Fin de cavale pour Mesrine

Le 3 novembre 1979, la cavale de Jacques Mesrine s’achève subitement à Paris, près de la porte Clignancourt. Peu après 15 heures, alors qu’il s’était rendu « méconnaissable par une barbe et une moustache », le célèbre fugitif tombe dans l’embuscade qui lui a été tendue par les forces de l’ordre 1. L’opération signe la « fin d’une chasse à l’homme de dix-huit mois au cours de laquelle le bandit le plus recherché de France s’était ingénié à multiplier les défis » comme se félicite, d’une seule voix, la presse bretonne2.

Jacques Mesrine, abattu au volant de sa voiture. Photographie de presse.

La mort de « l’ennemi public numéro un » provoque une vive émotion en France. Il faut dire que Jacques Mesrine est progressivement parvenu à façonner positivement son image auprès d’une partie du grand public. Dans Ouest-France, Patrig Le Dour résume parfaitement la nature de cet attachement, en assurant que « nombreux sont les Français, heureux en toute occasion, de voir Guignol fouetter les gendarmes qui considèrent Mesrine comme le gangster au grand cœur, comme l’héritier des Mandrin et autres Vidocq, comme l’incarnation de Lupin, d’autant que le bandit possède un certain sens de la publicité et sait soigner sa marque »3.

Sans surprise, la presse bretonne accorde une attention particulière à l’arrestation de l’homme le plus recherché de France. Toutefois, aussi factuel soit-il, le récit de la journée du 3 novembre 1979 laisse déjà planer un certain nombre de doutes. Que s’est-il réellement passé ? Jacques Mesrine a-t-il été abattu sommairement ou a-t-il été tué après avoir ouvert le feu ?

Les quotidiens de la péninsule armoricaine ouvrent – peut-être sans le vouloir – le débat. De la même manière que son homologue d’Ouest-France, le correspondant de La Liberté du Morbihan ne manque pas de rapporter qu’un témoin lui a assuré qu’un homme « est descendu d’une 305 beige et qu’il a tiré en direction de Mesrine avec une mitraillette » avant de porter le feu sur son amie, Sylvie Jeanjacquot, alors que cette dernière tentait de s’enfuir4. Le quotidien lorientais évoque ensuite « une autre thèse », cette fois formulée par l’un des policiers qui était présent sur la scène. Selon lui, « l’ennemi public numéro un », comprenant qu’il était cerné, « aurait tenté de sortir une arme, déclenchant une fusillade ».

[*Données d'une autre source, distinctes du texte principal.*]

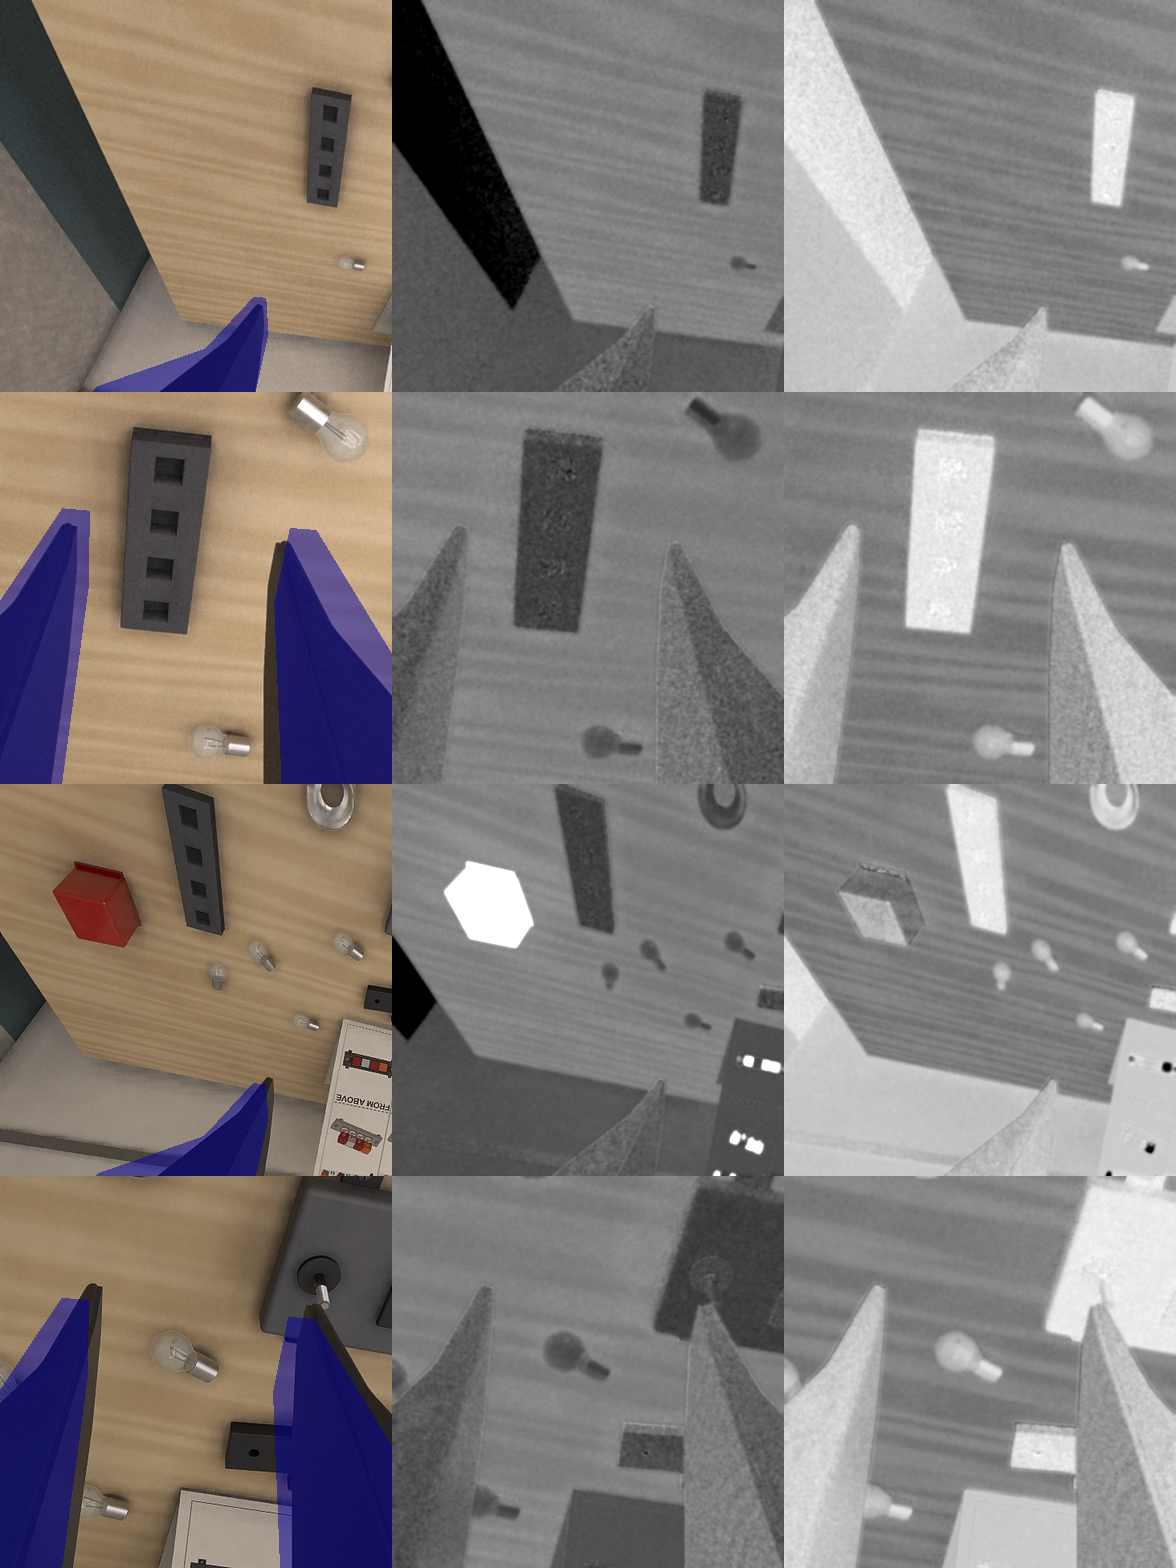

La couverture du Parisien ne diffère fondamentalement pas de celle de la presse bretonne.

De telles divergences entre les témoignages ouvrent inévitablement la porte aux plus larges interprétations, dont celles qui prennent la défense du « gangster au grand-cœur ». Conscient de l’empathie d’une partie des lecteurs, Patrig Le Dour tient à rappeler à ceux qui regretteraient ouvertement la disparition de Jacques Mesrine, qu’il ne faut pas confondre le brigand avec « superman » puisqu’il a tué, « le plus souvent de sang-froid », pas moins de « 39 hommes ». De quoi, dit-il, « faire passer un frisson dans le dos et donner à réfléchir » 5.

Yves-Marie EVANNO

 

1 « Piège pour un tueur : Mesrine abattu après une longue traque », La Liberté du Morbihan, 4-5 novembre 1979, p. 1.

2 La même formule, au mot près, est réutilisée dans Ouest-France et dans La Liberté du Morbihan. « Piège pour un tueur : Mesrine abattu après une longue traque », La Liberté du Morbihan, 4-5 novembre 1979, p. 1. « Un self-made man du crime », Ouest-France, 3-4 novembre 1979, p. 5.

3 « Un self-made man du crime », Ouest-France, 3-4 novembre 1979, p. 5.

4 « Piège pour un tueur : Mesrine abattu après une longue traque », La Liberté du Morbihan, 4-5 novembre 1979, p. 1.

5 « Un self-made man du crime », Ouest-France, 3-4 novembre 1979, p. 5.